ROSANNE DINGLI: My publishers, BeWrite Books, have long understood the importance of eBooks and they have been poised for the explosion that started in 2010 for a very long time. My first novel was available in digital form as long ago as 2005. Ebook sales of my writing eclipsed paperbacks last October, and I do not see any signs of a reversal. BeWrite uses Kindle because it works—all their authors see proof of this every time we open our royalty statements. I have also used Kindle for my independently published collections of short stories and poetry. I had a number of collections that ran out of print around 2003, and they lay unloved and unread. So I revised them and gave them all new-look covers, and republished them on Kindle. This means I have a dual experience, which confirms both through a publisher and on my own initiative that it is possible to gain new readers and sustain a bank of loyal fans through Kindle.
DAVID WISEHART: What advice would you give to a first-time author thinking of self-publishing on Kindle?

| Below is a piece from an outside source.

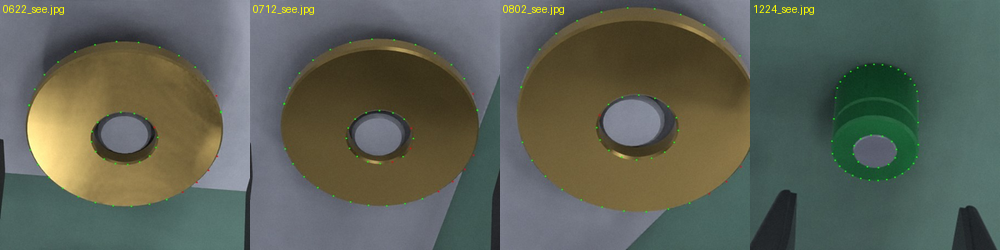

ROSANNE DINGLI: I feel it is vital to have a large body of work available for sale. One or two books are never enough. Readers always seek more work by an author they like. It is rather important that a significant part of that body of work is supported and endorsed by a publisher with a valid track record. Publishers are useful! They do their own promotions in order to make their brand visible, which necessarily highlights their authors, without whom they have no reason for existing. Independently publishing titles is also valid for authors who wish to circulate out-of-print volumes, or to experiment with titles that have not gained a contract for one reason or another. The reasons, however, can never be related to the quality or finish of the work. I do not like the word quality, because it is ambiguous and can mean a number of things. I mean the excellence in writing that goes much, much further than grammar, punctuation and syntax. My advice to authors is to obtain confirmation through a number of channels that their work has a unique and valid voice, and that their writing is not only mechanically and technically sound, but that it also speaks loudly of tone, voice and literary value. Ideas are never enough, and great stories are not enough: scintillating writing about an old idea with a plausible story, with a premise that has social, cultural, artistic, or philosophical depth, always works better and ultimately sells.
DAVID WISEHART: Thanks, and best of luck with your books.